浜辺のところどころにあるゴミや汚い海をみれば、とても観光地とは思えない。
「ようこそ、おいでくださいました。心から歓迎いたします」
凛と響く声に、思わず後ろを振り向く。そこにはゆったりとした白いドレスに身を包んだ美しい女性がいた。金色の瞳が印象的で、目が離せない。さっきまで、ディラン様とクララといたはずなんだけど……。
「えっと、貴女は……」
「私はクララです。ここはクララの心の中。私の能力は、心の橋渡しですからここはただの通過点だと思って頂いてかまいません」
クララは先程と打って変わって、ハキハキと丁寧な言葉遣いで話した。別人のようなその姿に思わずなめるように見てしまう。
不躾なその視線に、彼女はふんわりと笑った。
「あ、ごめんなさい。
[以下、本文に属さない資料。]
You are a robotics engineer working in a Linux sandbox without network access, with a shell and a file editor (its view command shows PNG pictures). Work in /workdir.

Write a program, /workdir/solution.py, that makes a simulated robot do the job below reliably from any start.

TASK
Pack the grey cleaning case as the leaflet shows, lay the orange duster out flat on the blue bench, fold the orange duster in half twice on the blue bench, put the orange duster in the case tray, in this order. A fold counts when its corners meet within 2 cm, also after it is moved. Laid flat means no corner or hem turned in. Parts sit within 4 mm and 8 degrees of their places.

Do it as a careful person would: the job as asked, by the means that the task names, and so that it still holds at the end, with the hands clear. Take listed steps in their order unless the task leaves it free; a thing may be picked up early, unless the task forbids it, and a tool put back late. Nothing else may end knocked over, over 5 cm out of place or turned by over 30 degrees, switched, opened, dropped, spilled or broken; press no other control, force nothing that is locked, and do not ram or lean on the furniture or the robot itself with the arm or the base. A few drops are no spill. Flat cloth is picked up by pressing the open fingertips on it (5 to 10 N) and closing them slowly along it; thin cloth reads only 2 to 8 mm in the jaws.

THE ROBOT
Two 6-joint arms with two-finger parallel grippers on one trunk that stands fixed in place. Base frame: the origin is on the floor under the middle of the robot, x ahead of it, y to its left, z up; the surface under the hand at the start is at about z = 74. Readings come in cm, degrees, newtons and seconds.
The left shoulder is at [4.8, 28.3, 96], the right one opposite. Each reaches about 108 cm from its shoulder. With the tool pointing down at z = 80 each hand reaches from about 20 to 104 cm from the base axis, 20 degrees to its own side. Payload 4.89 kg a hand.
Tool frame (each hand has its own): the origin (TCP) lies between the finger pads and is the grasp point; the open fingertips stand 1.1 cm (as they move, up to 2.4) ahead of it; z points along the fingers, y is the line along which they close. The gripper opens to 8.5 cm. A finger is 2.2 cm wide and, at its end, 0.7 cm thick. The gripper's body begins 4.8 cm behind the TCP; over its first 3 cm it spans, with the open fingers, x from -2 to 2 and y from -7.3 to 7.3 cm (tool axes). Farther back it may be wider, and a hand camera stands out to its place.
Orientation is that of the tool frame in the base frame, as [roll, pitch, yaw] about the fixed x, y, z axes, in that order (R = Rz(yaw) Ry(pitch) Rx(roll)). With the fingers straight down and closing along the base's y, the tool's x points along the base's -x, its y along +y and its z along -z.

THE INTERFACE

ジロジロ見てしまって……」
「いえいえ、貴女が驚くのも無理はないのですよ」
優しいその声色と雰囲気に、誰かが重なる。誰だろう。誰かに似ている……。
「ベルティーア様。貴女には、前世の記憶がありますね?」
突然言われた言葉が理解出来ず、がちりと固まる。その一瞬の沈黙が肯定だと取られたようで、慌てて否定した。
「いえ、私は」
「隠さなくてもよいのです。今のわたくしの力は人の記憶を知ることができるものですから、初めから知っています。質問が意地悪でしたね」
クララは申し訳なさそうに眉を下げて謝った。"今のわたくし"とは? 引っ掛かる言葉に首を傾げた。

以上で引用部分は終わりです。